As relações institucionais entre Brasil e EUA em matéria de Segurança Pública constituem uma das duas modalidades, por meio das quais se vem construindo um consenso neoliberal em torno do policiamento e do crime em nosso país, em benefício da burguesia brasileira, por óbvio, mas, também, e sobretudo, da estadunidense.

Não à toa, é precisamente no imediato pós-Segunda Guerra Mundial, quando da ascensão hegemônica estadunidense, que começam a ser oferecidas aos nossos policiais oportunidades para atenderem a cursos nos EUA ou receberem treinamento em território nacional mesmo, sob instrução de agentes do FBI, da CIA, da DEA etc., sendo geralmente tudo custeado pela Embaixada dos EUA no Brasil. Também passam a ser enviadas, por meio da Administração de Cooperação Internacional (ICA, na sigla em inglês) e da sua sucessora, a moribunda Agência dos Estados Unidos para o Desenvolvimento Internacional (USAID, na sigla em inglês), por exemplo, remessas de equipamentos e de dinheiro para que nossos dirigentes “modernizassem” suas corporações.
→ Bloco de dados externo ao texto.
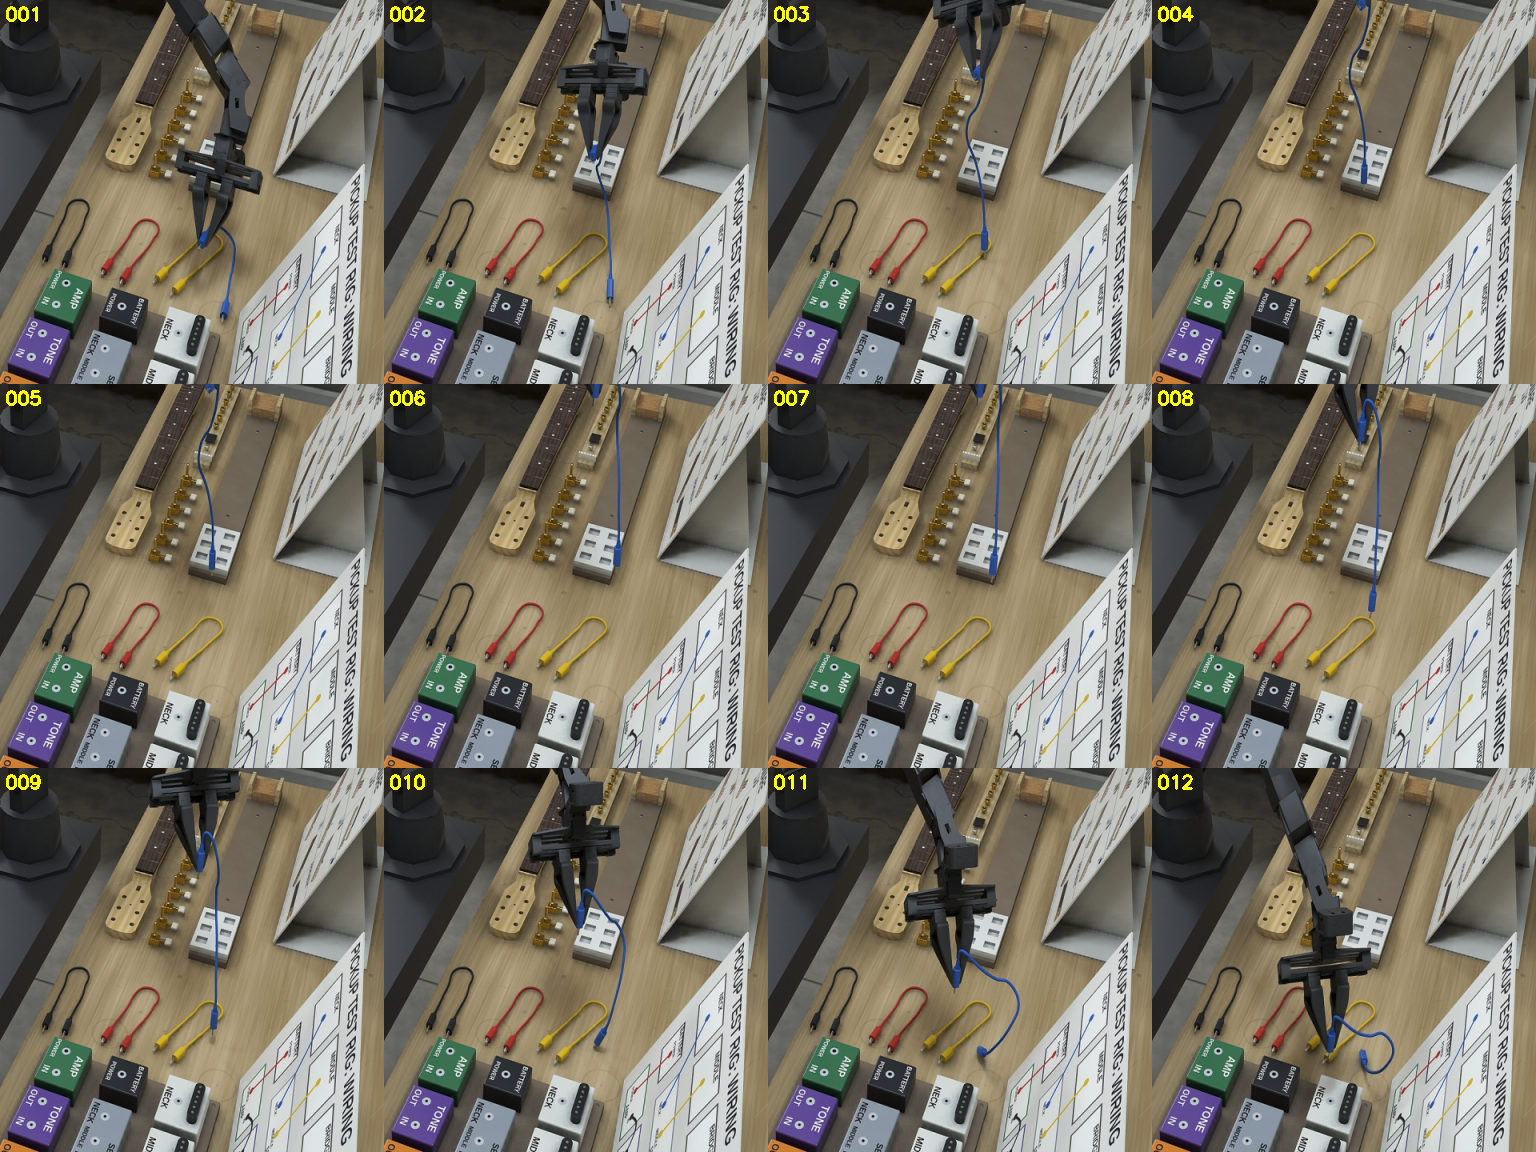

Inicialmente, durante as décadas de 1930 e 1940, tais programas de “cooperação” foram justificados por parte dos EUA pela necessidade, conforme se alegava, de se combater nazistas e suas células partidárias dispersos mundo afora. Importante observar que os empreendimentos estadunidenses junto a corporações policiais locais eram levados a cabo pelo então Serviço Especial de Inteligência do FBI, o equivalente à Polícia Federal no Brasil (SIS/FBI, na sigla em inglês).

Special Intelligence Service Map
(Arquivo) Mapa mostrando a abrangência das ações do SIS nas Américas (Crédito: FBI)

Já a partir de meados da década de 1950, a oferta de treinamentos e de envio de recursos para o Brasil tomará a Doutrina de Segurança Nacional, que começava a ser difundida globalmente desde o Colégio Nacional de Guerra dos EUA, no contexto da Guerra Fria, para se legitimar. Via-se, então, na “cooperação” para com a periferia, um instrumento de capacitação das suas instituições para o combate ao terrorismo e à subversão comunistas que supostamente assolavam quais fantasmas tremendos toda a América Latina. É precisamente nesse momento, note-se, que a CIA (a Agência de Inteligência Central dos EUA), criada em 1947, assumirá a missão de gerenciar “parcerias internacionais” em Segurança Pública com nações sob a influência estadunidense. Isso permite-lhe não apenas obter informação estratégica e doutrinar corporações dos países receptores da sua “ajuda”, mas, também, cooptar agentes nacionais e infiltrar seus oficiais em nossas polícias.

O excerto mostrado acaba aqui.